Lepidoblepharis emberawoundule

Scientific classification
- Kingdom: Animalia
- Phylum: Chordata
- Class: Reptilia
- Order: Squamata
- Suborder: Gekkota
- Family: Sphaerodactylidae
- Genus: Lepidoblepharis
- Species: L. emberawoundule
- Binomial name: Lepidoblepharis emberawoundule Batista, Ponce, Vesely, Mebert, Hertz, G. Köhler, Carrizo & Lotzkat, 2015

= Lepidoblepharis emberawoundule =

- Genus: Lepidoblepharis
- Species: emberawoundule
- Authority: Batista, Ponce, Vesely, Mebert, Hertz, G. Köhler, Carrizo & Lotzkat, 2015

Species of lizard

Lepidoblepharis emberawoundule is a species of gecko, a lizard in the family Sphaerodactylidae.
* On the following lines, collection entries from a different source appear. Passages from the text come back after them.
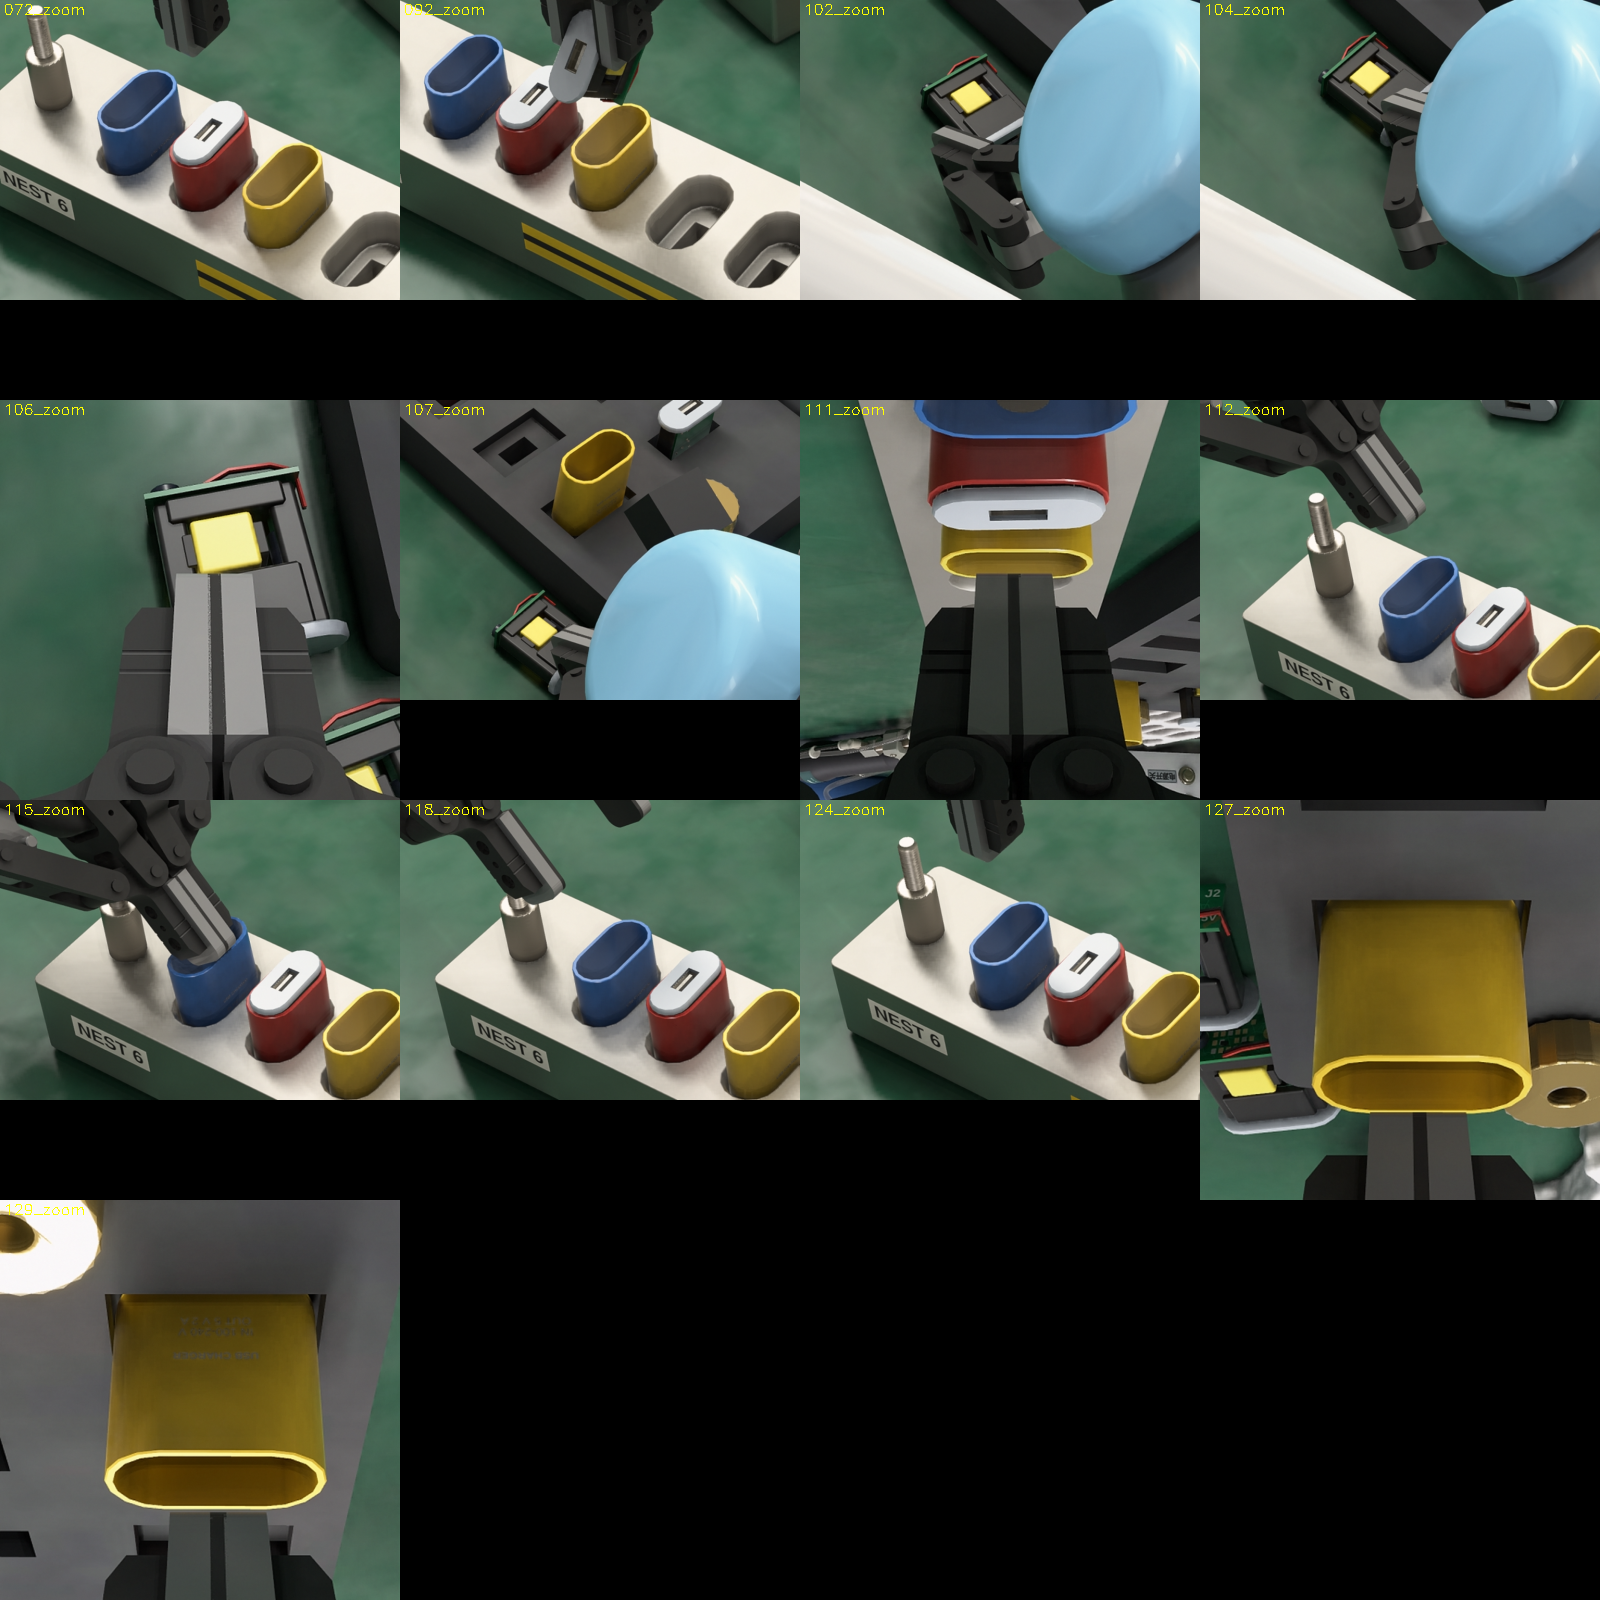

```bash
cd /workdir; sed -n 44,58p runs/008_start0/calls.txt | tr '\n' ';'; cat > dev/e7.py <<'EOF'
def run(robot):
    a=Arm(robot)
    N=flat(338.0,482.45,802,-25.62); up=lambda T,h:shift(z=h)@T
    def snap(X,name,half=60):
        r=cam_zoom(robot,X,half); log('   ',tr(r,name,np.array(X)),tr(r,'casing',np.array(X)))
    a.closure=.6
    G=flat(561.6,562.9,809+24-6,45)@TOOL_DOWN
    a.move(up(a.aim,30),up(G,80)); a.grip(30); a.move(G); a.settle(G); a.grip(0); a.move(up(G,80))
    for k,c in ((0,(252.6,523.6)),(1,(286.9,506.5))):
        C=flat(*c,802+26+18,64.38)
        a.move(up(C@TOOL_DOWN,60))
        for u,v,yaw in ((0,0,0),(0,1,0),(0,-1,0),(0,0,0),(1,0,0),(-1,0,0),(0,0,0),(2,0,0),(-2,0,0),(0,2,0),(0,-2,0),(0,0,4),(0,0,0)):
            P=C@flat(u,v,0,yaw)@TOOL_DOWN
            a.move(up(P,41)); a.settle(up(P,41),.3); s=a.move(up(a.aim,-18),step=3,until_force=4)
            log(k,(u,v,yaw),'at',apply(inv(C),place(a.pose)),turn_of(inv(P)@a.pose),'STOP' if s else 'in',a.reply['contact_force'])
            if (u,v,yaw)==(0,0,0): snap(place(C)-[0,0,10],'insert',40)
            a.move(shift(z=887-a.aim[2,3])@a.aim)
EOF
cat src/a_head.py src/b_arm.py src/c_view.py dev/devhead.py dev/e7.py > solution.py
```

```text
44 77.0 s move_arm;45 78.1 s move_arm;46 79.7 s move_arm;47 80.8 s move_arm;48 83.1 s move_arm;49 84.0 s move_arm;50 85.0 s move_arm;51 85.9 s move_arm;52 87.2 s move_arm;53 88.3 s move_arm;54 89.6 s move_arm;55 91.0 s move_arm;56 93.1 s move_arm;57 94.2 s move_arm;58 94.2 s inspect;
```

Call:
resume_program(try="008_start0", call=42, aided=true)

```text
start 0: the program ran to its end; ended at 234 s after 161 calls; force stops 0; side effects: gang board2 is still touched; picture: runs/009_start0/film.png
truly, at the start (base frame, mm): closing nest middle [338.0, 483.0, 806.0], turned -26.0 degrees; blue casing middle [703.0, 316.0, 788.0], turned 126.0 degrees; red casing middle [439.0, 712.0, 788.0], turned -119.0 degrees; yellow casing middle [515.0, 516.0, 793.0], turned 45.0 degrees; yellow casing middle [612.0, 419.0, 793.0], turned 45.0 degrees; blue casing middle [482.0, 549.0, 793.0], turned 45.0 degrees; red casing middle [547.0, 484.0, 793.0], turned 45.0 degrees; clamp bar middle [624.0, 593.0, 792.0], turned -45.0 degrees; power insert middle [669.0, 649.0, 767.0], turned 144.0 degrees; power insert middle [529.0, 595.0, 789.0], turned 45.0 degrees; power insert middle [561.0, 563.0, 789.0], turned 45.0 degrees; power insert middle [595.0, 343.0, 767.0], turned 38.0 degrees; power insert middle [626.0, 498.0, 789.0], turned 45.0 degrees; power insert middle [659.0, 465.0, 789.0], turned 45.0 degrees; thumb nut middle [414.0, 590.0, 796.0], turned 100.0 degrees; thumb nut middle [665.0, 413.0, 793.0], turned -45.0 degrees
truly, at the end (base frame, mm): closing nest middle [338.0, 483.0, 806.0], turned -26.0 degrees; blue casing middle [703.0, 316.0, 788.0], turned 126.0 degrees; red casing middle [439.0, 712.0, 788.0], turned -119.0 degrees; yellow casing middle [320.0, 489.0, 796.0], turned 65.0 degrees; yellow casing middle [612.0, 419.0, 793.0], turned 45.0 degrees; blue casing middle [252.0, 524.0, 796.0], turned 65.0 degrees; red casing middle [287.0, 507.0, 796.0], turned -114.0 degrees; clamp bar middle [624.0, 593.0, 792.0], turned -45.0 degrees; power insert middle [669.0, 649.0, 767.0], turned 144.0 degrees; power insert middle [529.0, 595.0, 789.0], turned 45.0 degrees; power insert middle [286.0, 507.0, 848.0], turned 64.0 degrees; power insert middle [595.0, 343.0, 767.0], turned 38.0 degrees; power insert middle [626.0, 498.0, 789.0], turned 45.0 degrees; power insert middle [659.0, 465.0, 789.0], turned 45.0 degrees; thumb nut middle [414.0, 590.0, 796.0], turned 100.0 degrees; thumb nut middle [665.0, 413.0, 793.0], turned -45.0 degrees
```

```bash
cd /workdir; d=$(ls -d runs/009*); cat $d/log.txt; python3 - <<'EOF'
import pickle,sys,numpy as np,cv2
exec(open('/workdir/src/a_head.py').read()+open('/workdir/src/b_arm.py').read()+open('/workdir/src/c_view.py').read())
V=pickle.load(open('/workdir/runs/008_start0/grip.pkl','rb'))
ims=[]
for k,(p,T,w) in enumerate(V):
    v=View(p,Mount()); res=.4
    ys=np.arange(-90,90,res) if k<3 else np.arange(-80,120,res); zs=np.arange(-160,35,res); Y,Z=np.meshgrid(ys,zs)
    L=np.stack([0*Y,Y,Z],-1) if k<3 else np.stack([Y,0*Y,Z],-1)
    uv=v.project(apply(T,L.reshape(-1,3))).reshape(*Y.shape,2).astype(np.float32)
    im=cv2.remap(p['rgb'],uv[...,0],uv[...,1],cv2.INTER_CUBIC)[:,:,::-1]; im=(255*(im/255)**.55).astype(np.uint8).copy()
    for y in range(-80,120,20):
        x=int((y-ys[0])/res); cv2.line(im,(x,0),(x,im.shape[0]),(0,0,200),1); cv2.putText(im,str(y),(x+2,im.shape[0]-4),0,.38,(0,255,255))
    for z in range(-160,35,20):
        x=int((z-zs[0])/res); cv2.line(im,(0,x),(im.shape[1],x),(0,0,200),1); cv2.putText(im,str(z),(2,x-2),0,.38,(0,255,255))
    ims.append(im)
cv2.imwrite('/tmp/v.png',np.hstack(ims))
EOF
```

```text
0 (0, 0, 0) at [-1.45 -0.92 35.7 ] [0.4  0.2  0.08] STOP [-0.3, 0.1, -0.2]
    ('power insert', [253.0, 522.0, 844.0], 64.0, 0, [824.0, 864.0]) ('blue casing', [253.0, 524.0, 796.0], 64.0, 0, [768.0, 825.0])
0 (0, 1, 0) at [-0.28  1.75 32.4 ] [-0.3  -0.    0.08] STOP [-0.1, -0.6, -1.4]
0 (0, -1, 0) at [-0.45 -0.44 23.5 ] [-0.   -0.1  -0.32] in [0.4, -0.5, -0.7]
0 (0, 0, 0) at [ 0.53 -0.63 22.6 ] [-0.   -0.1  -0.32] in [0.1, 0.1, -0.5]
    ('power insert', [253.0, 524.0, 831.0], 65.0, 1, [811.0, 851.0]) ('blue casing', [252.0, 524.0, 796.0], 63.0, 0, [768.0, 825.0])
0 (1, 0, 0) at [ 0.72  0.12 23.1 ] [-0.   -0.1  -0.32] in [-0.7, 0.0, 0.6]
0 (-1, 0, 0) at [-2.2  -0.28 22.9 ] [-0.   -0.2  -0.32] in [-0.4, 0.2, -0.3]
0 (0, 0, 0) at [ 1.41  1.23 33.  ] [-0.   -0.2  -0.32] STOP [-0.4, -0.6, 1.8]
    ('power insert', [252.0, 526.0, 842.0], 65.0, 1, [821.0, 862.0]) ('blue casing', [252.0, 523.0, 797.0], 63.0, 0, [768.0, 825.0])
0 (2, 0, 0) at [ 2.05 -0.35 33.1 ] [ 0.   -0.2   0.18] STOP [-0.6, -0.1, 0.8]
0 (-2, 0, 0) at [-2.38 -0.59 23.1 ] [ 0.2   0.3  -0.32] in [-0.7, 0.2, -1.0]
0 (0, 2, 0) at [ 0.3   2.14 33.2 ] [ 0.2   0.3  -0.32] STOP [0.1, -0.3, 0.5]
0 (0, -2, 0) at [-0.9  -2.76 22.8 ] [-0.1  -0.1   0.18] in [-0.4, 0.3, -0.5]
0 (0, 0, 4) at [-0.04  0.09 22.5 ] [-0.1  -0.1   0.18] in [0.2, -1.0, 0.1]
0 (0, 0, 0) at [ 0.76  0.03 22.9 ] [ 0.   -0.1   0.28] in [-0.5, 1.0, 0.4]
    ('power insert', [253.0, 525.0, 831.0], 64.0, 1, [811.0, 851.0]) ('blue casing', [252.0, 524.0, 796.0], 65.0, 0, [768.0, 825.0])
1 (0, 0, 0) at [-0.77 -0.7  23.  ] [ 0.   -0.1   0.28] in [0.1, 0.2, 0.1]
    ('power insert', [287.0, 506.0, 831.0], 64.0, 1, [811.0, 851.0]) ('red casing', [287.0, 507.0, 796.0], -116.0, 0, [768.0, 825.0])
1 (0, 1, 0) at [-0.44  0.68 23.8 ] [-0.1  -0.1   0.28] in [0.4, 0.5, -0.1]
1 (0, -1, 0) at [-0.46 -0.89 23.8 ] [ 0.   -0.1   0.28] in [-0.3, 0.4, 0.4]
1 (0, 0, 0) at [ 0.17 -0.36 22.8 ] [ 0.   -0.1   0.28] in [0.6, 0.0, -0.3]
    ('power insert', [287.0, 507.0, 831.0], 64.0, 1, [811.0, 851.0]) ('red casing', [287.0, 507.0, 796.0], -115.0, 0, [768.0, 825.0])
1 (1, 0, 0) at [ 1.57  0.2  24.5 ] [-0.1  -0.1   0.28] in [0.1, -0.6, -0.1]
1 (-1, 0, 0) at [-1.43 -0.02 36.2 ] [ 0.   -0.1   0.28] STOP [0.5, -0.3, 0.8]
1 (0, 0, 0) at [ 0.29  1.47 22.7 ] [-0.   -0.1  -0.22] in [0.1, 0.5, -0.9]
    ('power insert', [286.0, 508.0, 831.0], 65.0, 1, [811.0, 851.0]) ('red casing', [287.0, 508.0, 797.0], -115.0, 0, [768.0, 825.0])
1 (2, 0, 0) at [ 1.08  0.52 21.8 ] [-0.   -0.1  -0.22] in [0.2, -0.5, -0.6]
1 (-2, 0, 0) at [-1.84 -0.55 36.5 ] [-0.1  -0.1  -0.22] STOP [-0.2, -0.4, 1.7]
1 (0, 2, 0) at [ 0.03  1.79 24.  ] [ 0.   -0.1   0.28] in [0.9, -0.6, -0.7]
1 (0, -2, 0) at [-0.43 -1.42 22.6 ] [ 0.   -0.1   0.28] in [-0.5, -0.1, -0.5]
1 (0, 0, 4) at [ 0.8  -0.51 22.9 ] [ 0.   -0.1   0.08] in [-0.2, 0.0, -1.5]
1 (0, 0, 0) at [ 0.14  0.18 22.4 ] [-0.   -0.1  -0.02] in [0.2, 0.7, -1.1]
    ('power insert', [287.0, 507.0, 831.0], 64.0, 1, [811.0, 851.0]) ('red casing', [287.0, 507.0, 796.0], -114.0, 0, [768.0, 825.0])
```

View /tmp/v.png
The species is endemic to Panama.

==Etymology==
The specific name, emberawoundule, is a compound word in honor of three indigenous peoples of Panama: the Emberá, the Wounaan, and the Guna. The Guna call themselves Dule meaning "people".

==Geographic range==
L. emberawoundule is found in Comarga Guna Yala, an indigenous province in northeastern Panama.